Chemical Comparison of Ophiopogonis radix and Liriopes radix Based on Quantitative Analysis of Multiple Components by HPLC Coupled with Electrospray Ionization Tandem Triple Quadrupole Mass Spectrometry

Background Ophiopogonis radix and Liriopes radix are well known for the treatment of dry coughs and phthisis. Liriopes radix is occasionally used as a substitute for Ophiopogonis radix in various prescriptions due to the extremely similar pharmacological activities and clinical efficacies, but they are regarded as two different remedies in the Chinese Pharmacopoeia. Accordingly, the establishment of a reliable analytical approach for the discrimination and quality evaluation of Ophiopogonis and Liriopes is required. Objective To establish a simple, accurate, and reliable method that can simultaneously determine multiple components in Ophiopogonis radix and Liriopes radix. To comprehensively compare the chemical compositions of the two herbs and find markers for discrimination and quality assessments. Method An HPLC-ESI-triple quadrupole (QQQ)-MS/MS method was developed for simultaneous characterization and quantification of chemical components in the two herbs. The results were further analyzed by PLS discriminant analysis to provide more information about the chemical differences, as well as to evaluate the quality of each sample. Results A total of 23 compounds have been characterized and quantified in 31 batches of herbs from different geographical regions, among which liriopesides B, sprengerinin A, ophiopogonin B, and ophiopogonanone E contribute mostly. The contents of homoisoflavonoids were much higher in Ophiopogonis radix than in Liriopes radix, but the levels of steroidal saponins followed a contrary trend.

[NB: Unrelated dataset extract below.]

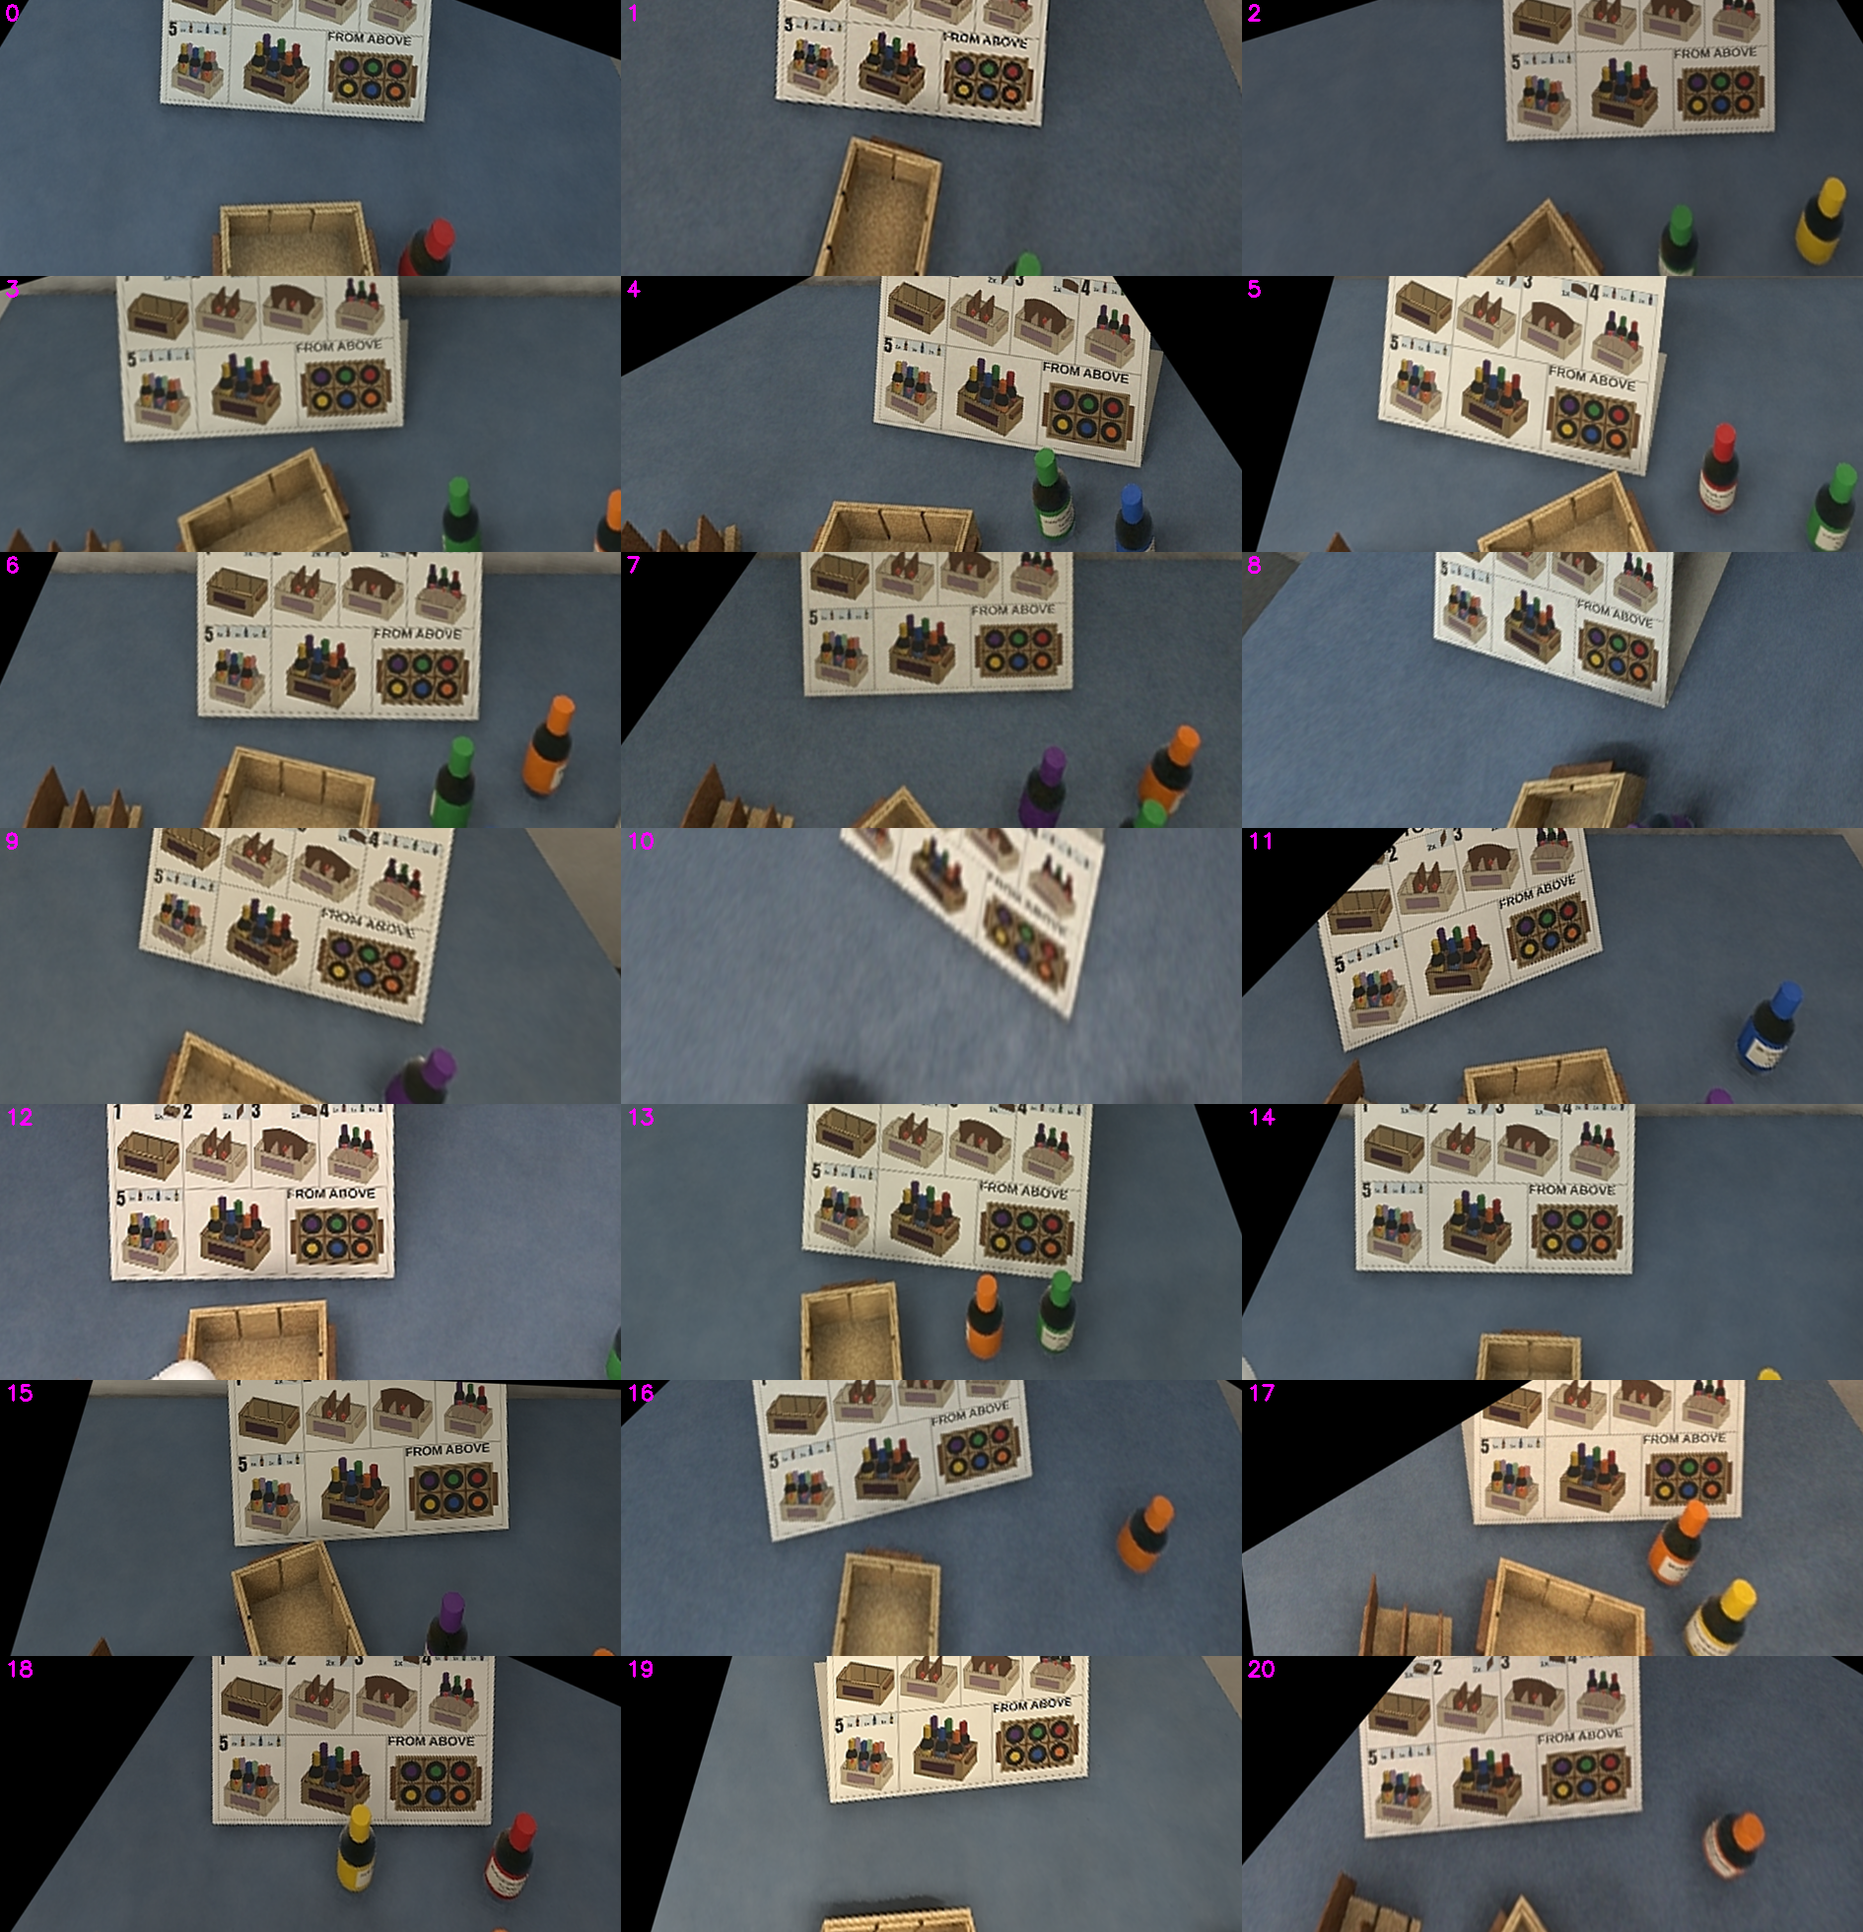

Conclusions Simultaneous determination of multiple components by HPLC-QQQ-MS/MS coupled with chemometrics analysis is an acceptable strategy to evaluate and control the quality of Ophiopogonis radix and Liriope radix. Highlights Simultaneous determination of 12 steroidal saponins and 11 homoisoflavonoids in both Ophiopogonis radix and Liriope radix by using HPLC-QQQ-MS/MS in positive ion mode, as well as the quality control study.